モンテネグロの裁判所によって下された、暗号資産(仮想通貨)起業家のド・クオン(Do Kwon)氏の米国送致命令は、モンテネグロの控訴裁判所によって却下された。12月19日の通達で明らかとなった。

韓国籍のド・クオン氏は、2022年5月に破綻したことで、暗号資産市場を揺るがせたステーブルコイン「テラUSD:TerraUSD(UST)」を運営する韓国拠点のテラフォームラボ(Terraform Labs)の元CEOだ。

今年3月にモンテネグロで逮捕・収監されている韓国籍のド・クオン氏は、テラフォームラボの破綻に関する刑事責任を問うため、米国と韓国から身柄の引き渡しを求められていた。
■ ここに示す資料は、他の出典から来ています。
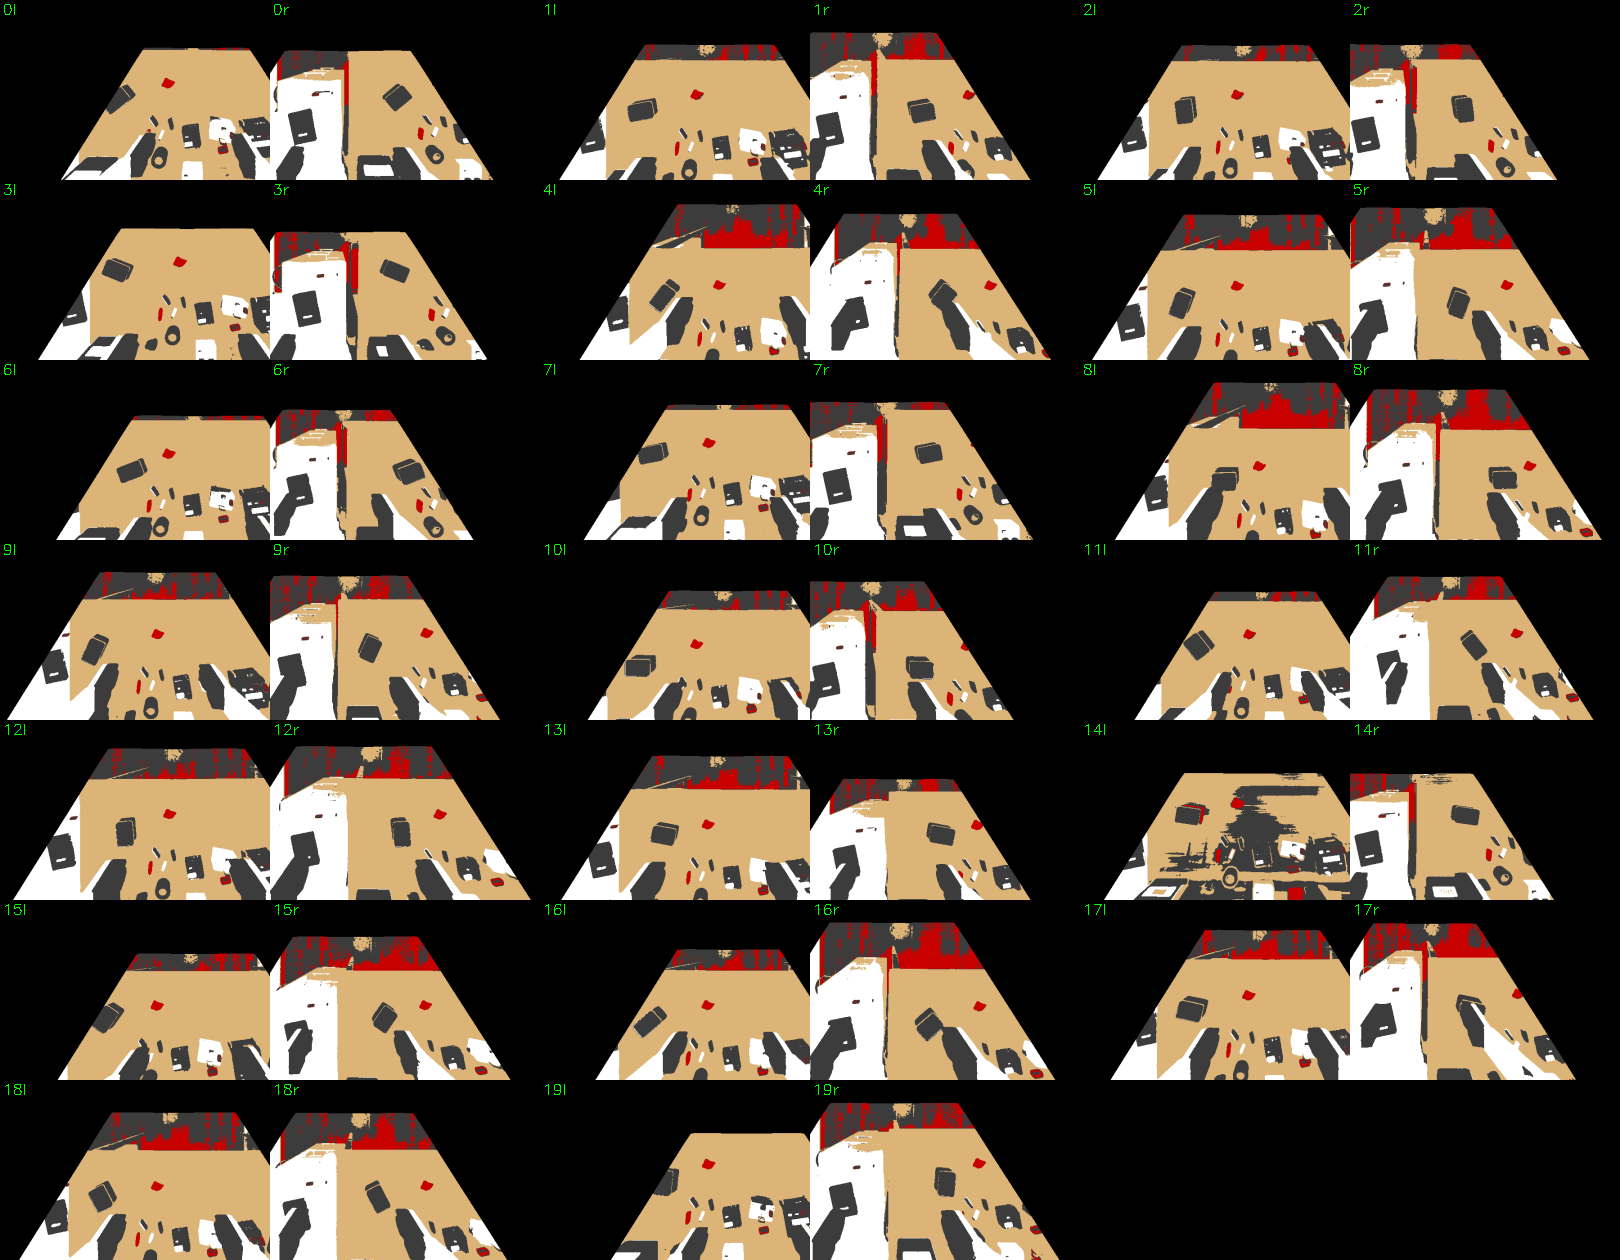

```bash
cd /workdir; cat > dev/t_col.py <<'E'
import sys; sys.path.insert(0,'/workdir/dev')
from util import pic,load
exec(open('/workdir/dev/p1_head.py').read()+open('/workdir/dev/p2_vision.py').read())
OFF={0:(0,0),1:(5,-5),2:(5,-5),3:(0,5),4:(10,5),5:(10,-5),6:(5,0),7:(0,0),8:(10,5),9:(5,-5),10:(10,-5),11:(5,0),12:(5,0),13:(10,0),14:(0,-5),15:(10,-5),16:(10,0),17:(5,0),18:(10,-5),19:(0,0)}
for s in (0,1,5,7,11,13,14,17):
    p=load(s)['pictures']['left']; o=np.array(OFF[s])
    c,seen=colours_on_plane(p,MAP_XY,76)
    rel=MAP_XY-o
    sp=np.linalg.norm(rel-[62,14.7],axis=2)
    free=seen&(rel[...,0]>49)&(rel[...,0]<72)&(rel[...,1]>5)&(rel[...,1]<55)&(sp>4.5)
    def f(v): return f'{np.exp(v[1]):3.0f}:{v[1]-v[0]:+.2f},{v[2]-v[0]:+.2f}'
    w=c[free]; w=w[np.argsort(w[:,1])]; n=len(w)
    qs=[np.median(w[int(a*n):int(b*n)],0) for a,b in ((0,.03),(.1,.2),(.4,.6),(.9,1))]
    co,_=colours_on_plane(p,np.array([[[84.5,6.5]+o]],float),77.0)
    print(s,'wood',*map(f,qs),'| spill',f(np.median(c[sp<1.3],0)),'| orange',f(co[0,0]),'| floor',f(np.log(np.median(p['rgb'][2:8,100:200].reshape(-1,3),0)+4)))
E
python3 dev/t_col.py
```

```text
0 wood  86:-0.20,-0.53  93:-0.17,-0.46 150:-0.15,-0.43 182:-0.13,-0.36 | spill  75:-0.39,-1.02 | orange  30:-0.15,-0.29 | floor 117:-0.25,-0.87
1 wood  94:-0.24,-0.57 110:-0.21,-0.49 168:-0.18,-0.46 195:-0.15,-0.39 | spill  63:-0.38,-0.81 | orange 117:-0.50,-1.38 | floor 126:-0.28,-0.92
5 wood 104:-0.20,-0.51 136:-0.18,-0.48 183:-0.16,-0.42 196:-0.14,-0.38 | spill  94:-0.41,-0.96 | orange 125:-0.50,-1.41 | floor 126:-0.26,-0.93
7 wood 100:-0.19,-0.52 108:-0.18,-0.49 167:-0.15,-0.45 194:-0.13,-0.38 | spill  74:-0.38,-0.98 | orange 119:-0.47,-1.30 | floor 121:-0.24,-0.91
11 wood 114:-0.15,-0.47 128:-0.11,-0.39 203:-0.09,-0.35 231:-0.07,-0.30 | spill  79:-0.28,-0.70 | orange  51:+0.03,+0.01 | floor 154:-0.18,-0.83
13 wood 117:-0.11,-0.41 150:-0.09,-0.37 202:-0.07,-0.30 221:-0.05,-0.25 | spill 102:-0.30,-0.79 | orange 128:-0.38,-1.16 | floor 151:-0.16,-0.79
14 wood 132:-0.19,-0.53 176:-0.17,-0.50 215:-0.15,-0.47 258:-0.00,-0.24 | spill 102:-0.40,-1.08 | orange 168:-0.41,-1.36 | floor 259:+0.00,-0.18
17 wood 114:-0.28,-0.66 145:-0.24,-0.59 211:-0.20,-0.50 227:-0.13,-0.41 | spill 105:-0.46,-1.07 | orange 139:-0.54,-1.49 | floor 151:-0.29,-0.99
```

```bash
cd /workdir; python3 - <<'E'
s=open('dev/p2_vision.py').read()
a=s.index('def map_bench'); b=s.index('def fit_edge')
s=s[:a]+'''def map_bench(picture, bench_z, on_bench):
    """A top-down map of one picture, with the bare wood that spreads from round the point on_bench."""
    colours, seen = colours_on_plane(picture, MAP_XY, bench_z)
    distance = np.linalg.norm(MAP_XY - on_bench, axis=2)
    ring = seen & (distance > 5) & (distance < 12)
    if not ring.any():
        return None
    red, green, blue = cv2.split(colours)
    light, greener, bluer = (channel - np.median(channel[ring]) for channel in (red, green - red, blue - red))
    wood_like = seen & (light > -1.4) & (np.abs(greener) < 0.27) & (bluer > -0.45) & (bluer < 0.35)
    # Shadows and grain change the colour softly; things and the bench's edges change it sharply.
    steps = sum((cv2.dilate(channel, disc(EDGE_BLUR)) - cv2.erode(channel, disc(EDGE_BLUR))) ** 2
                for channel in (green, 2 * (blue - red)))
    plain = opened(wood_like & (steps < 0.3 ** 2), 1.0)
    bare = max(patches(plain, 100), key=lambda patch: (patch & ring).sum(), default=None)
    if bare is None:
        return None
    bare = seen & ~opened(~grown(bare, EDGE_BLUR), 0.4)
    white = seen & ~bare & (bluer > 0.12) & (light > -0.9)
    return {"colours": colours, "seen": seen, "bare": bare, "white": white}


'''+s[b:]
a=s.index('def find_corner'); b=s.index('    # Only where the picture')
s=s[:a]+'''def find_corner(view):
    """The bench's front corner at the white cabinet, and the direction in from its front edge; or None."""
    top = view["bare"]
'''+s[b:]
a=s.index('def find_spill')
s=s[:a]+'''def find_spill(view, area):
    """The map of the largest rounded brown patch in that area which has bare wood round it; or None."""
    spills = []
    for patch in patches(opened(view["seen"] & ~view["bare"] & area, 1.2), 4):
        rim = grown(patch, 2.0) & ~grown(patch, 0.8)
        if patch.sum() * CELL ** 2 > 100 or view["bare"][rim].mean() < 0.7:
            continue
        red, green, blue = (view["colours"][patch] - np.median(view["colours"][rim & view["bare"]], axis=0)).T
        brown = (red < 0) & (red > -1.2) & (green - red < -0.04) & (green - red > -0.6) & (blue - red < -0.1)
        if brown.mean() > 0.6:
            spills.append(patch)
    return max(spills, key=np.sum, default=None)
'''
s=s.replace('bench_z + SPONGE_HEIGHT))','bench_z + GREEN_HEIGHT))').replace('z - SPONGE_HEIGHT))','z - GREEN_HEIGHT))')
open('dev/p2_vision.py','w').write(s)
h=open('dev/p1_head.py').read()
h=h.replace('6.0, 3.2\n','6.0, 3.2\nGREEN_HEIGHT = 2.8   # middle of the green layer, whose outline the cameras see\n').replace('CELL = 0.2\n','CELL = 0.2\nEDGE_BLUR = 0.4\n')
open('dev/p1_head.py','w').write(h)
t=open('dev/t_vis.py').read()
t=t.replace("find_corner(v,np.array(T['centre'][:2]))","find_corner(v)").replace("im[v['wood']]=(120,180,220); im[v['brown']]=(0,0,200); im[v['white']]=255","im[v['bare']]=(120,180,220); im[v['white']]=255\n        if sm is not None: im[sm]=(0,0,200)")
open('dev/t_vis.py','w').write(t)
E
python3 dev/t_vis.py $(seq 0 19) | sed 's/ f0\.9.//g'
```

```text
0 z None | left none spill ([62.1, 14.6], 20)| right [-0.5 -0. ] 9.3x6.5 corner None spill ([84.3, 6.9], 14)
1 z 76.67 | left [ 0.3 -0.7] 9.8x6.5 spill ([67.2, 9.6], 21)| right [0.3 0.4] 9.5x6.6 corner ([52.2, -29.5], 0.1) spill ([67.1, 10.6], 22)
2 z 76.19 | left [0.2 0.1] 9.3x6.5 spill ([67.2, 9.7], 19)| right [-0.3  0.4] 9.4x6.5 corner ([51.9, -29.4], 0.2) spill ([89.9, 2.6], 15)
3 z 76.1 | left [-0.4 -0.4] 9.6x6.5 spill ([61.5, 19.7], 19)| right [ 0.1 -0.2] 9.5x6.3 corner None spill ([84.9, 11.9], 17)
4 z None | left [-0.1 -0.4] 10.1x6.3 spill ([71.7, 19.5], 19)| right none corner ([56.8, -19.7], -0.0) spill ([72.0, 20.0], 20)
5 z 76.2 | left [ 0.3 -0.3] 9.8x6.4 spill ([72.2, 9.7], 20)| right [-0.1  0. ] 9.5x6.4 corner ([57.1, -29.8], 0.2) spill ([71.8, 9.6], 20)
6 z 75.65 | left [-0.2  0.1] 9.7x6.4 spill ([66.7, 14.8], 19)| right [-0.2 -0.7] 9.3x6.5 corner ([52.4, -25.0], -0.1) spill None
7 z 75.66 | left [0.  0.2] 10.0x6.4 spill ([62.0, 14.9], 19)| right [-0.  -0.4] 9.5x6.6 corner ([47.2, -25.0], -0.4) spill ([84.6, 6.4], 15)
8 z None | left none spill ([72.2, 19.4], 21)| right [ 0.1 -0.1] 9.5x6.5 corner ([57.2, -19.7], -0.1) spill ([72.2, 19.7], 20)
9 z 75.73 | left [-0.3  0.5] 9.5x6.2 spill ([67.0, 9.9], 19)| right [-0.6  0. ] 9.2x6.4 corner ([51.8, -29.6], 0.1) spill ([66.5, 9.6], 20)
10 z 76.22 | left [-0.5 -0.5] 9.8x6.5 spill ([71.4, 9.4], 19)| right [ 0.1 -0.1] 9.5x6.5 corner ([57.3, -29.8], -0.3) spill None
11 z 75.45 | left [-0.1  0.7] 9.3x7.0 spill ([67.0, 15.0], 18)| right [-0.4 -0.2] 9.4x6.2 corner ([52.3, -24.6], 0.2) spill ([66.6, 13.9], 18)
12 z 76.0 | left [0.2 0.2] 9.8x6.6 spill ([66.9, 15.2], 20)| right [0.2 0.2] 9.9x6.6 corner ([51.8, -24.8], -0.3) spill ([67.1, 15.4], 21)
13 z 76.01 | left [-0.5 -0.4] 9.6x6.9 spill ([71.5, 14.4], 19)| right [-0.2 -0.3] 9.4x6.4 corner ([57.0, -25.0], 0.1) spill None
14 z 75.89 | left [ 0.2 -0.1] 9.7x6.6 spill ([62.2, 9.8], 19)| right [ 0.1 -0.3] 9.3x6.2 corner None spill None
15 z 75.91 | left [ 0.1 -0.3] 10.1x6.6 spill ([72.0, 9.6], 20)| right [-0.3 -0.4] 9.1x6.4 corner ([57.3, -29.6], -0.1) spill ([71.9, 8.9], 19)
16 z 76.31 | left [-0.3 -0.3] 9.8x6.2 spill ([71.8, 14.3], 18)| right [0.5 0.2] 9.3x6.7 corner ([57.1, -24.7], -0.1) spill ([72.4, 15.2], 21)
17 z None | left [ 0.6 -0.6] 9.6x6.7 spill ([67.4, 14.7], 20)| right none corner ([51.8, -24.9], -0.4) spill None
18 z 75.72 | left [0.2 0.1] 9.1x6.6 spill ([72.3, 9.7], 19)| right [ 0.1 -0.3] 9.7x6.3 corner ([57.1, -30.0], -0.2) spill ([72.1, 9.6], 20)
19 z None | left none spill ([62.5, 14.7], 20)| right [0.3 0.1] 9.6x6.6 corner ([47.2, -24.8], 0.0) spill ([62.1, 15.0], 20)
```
モンテネグロの裁判所は11月、ド・クオン氏の身柄引き渡しを承認したが、どちらの国の当局へ送致するかはモンテネグロ法務大臣のアンドレイ・ミロヴィッチ(Andrej Milovic)氏に一任したと報じられていた。

報道では、ミロヴィッチ法務大臣が正式発表をしていないものの、他の政府高官との非公開の話し合いの中で、ド・クオン氏を米国へ送るつもりだと語ったと伝えられていた。

しかし今回の命令で控訴裁判所は、同事件をポドゴリツァ簡易裁判所に差し戻し、再審理するよう命じている。

控訴裁は、捜査判事が、法律で義務付けられているド・クオン氏への聴取を怠ったことを理由に、同氏の米国送致を却下している。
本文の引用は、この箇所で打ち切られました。